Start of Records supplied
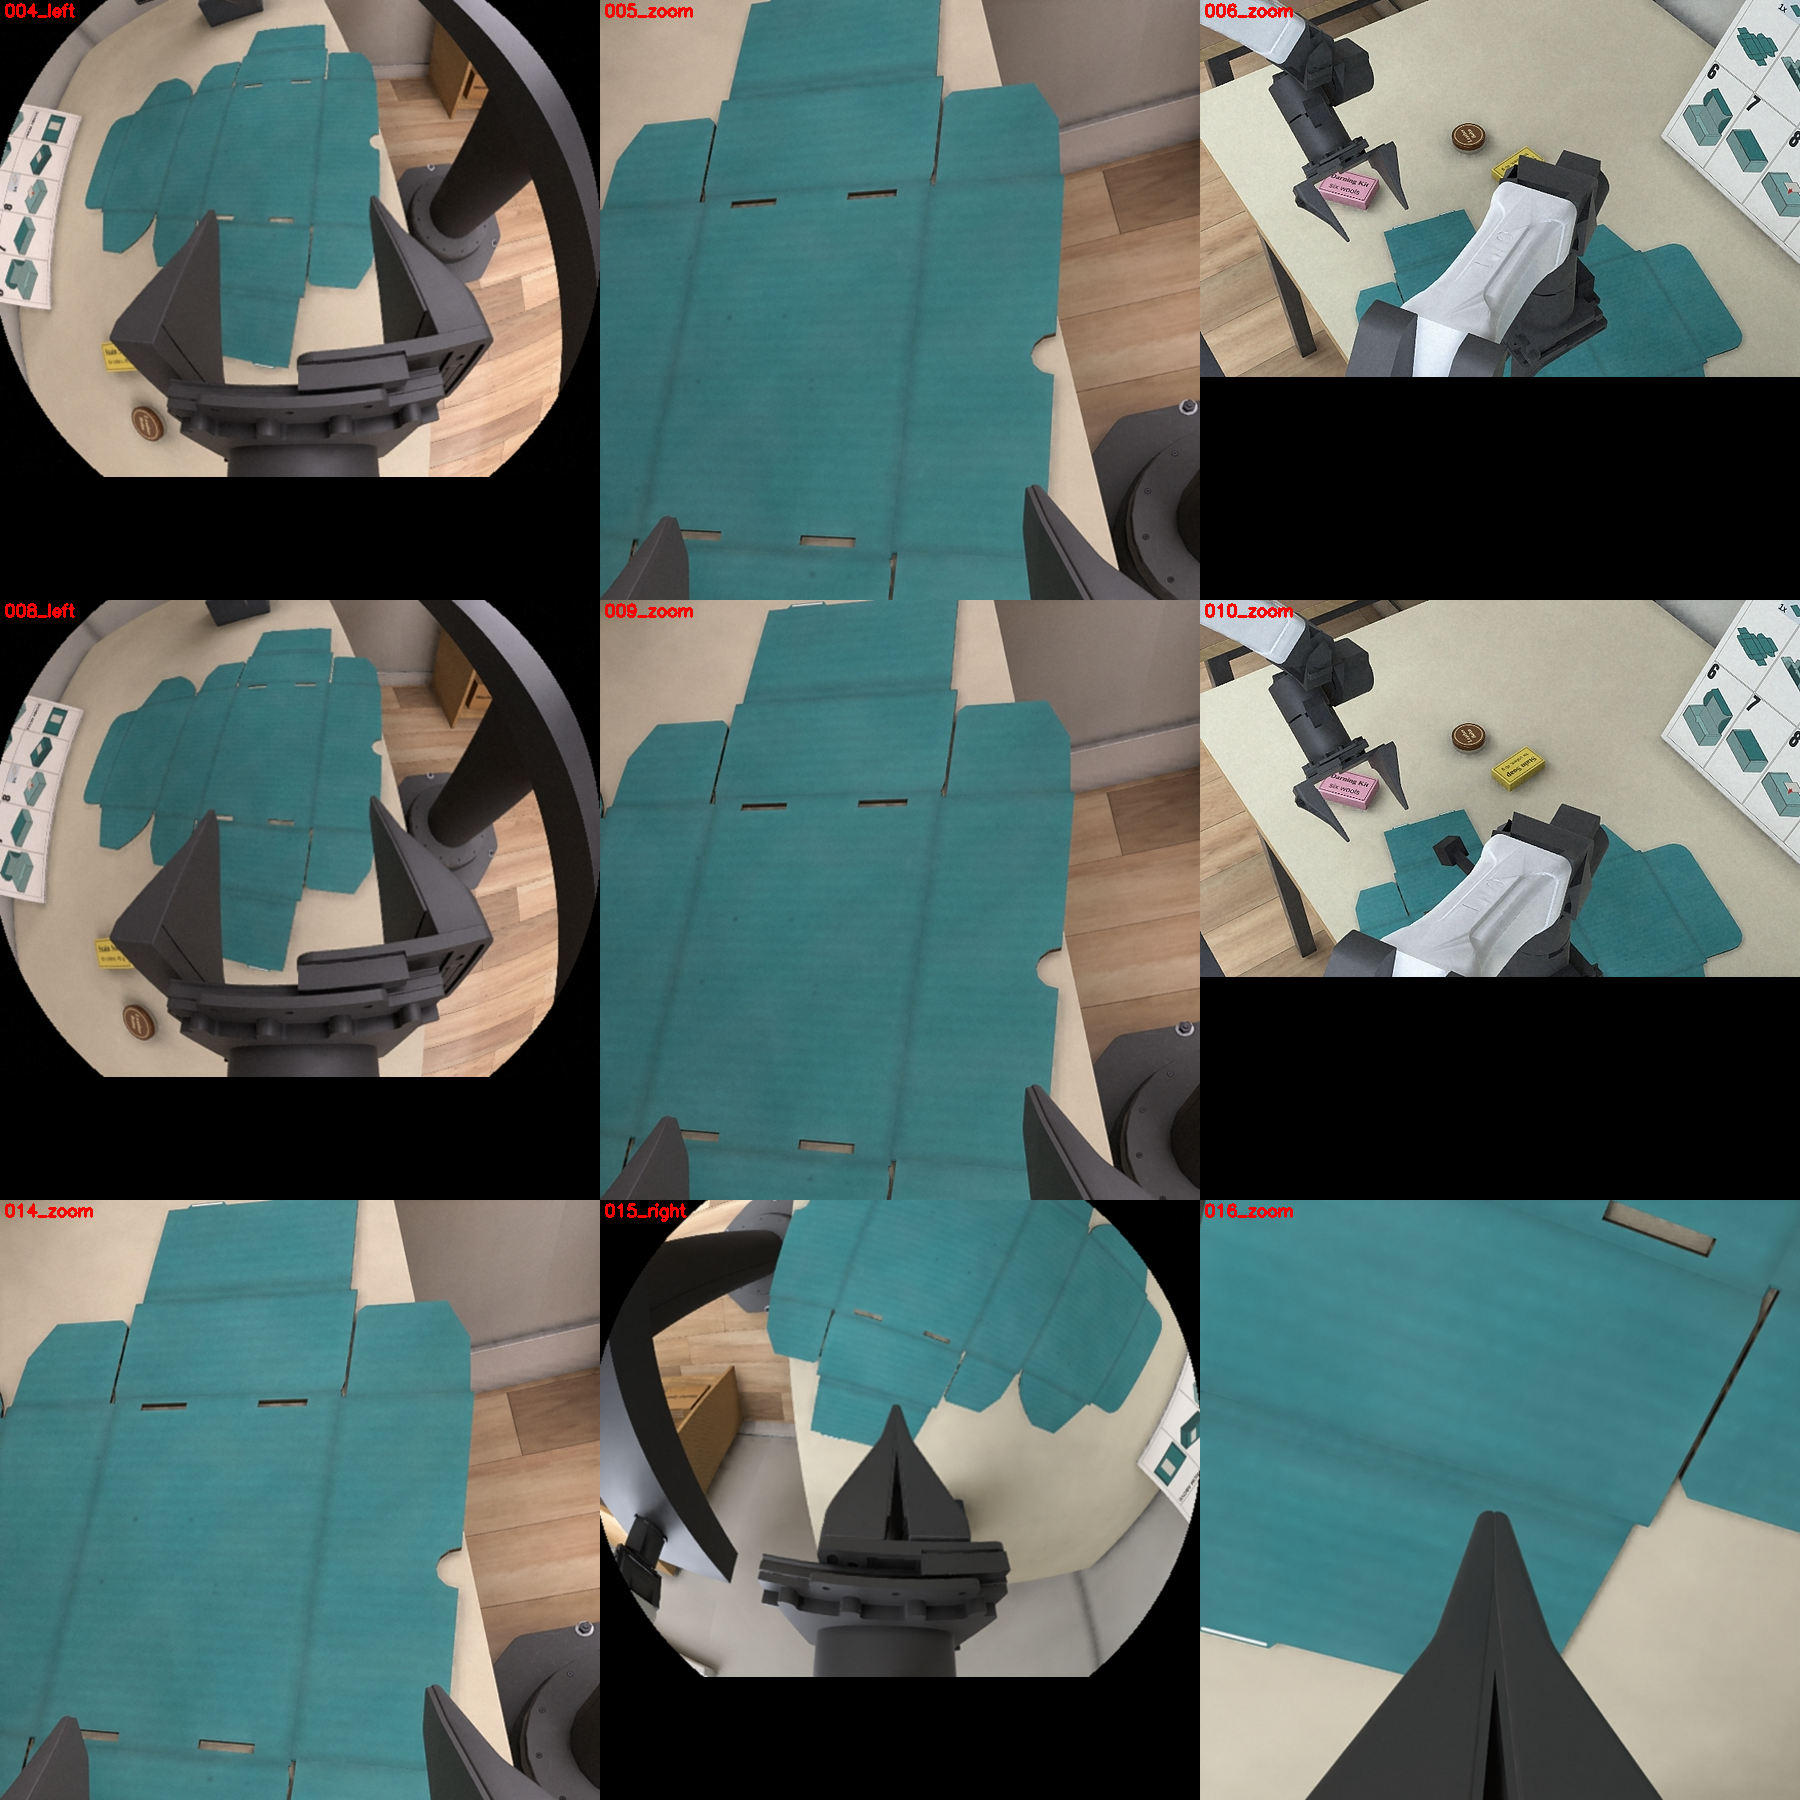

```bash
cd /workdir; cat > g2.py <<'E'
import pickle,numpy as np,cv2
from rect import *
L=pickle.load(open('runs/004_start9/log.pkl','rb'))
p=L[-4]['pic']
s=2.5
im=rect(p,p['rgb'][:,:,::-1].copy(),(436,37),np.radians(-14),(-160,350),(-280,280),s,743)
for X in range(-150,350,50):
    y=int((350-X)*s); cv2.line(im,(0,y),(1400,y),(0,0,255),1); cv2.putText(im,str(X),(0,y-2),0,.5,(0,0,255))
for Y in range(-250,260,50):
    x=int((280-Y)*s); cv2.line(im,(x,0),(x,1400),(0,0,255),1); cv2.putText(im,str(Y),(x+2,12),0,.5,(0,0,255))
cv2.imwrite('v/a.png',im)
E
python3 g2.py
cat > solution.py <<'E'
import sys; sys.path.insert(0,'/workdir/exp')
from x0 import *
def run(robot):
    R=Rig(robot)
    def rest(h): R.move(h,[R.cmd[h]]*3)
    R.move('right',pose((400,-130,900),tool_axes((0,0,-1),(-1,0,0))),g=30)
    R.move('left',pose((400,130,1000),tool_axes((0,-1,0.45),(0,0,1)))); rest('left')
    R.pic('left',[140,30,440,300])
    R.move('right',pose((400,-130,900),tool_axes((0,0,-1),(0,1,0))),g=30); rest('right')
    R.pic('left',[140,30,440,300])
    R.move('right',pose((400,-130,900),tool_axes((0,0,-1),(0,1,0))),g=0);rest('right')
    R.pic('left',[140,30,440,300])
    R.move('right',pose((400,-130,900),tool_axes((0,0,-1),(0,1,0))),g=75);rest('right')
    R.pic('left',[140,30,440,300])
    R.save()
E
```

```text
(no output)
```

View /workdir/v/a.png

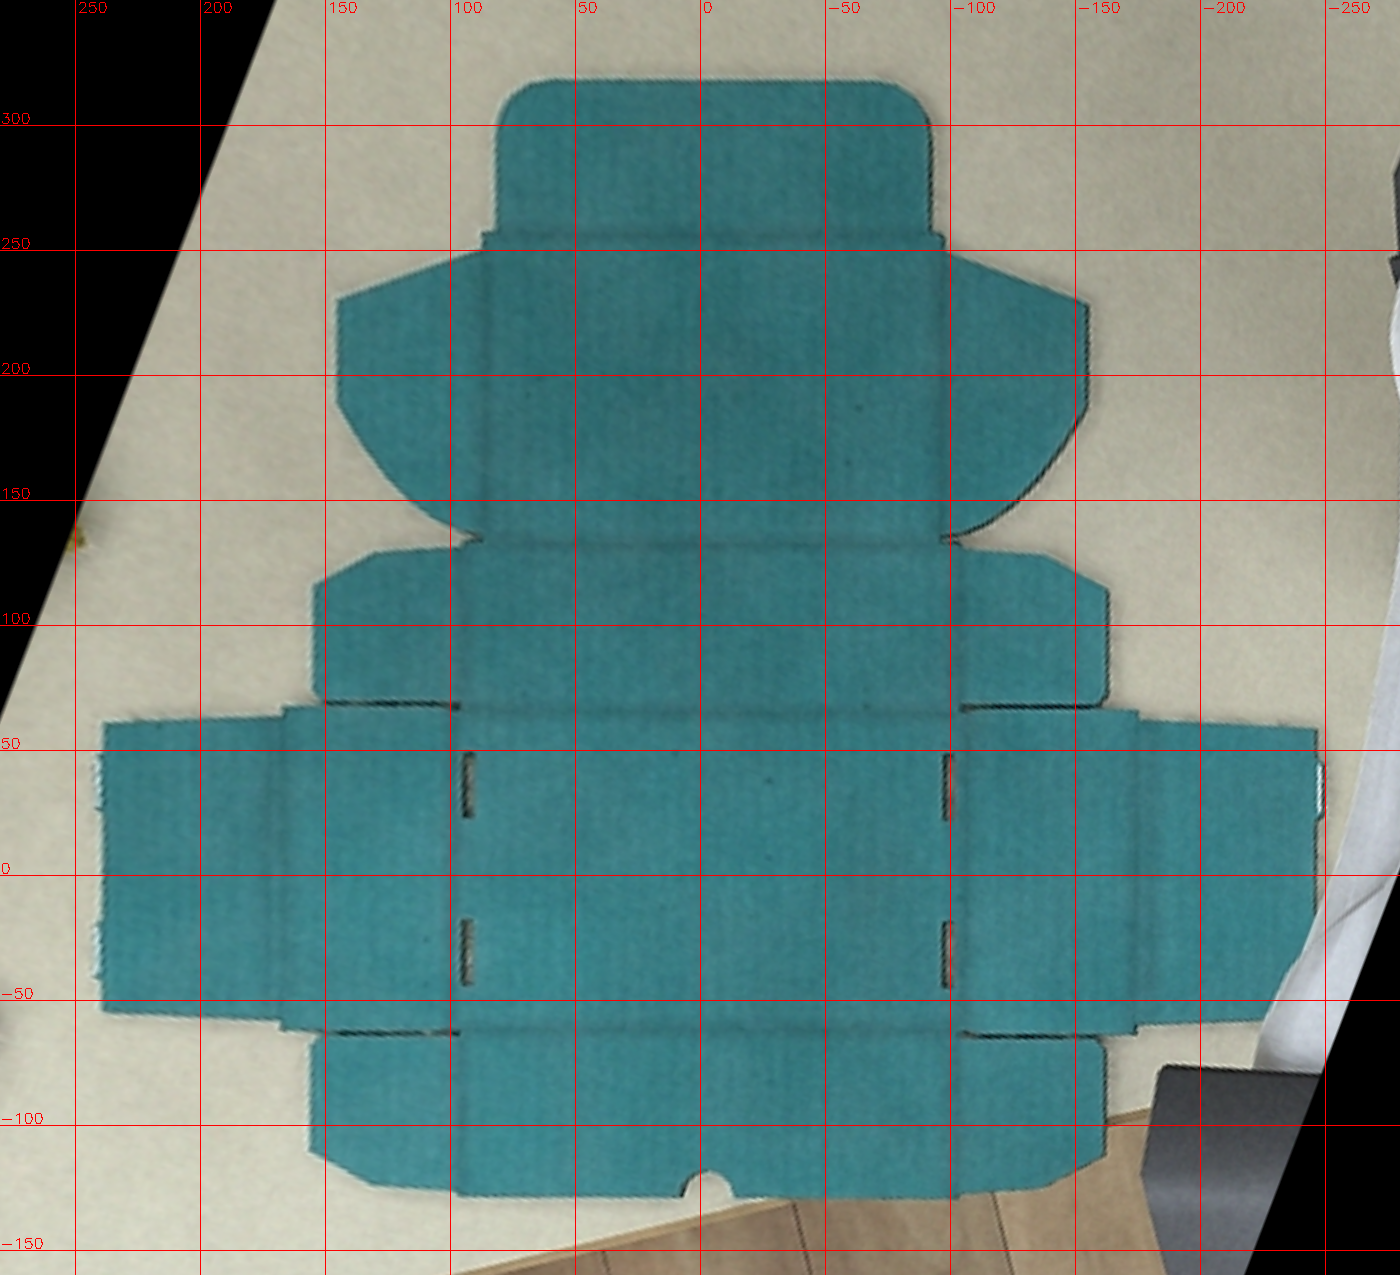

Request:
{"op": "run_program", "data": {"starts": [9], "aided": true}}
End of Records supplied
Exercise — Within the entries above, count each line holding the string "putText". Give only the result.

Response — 2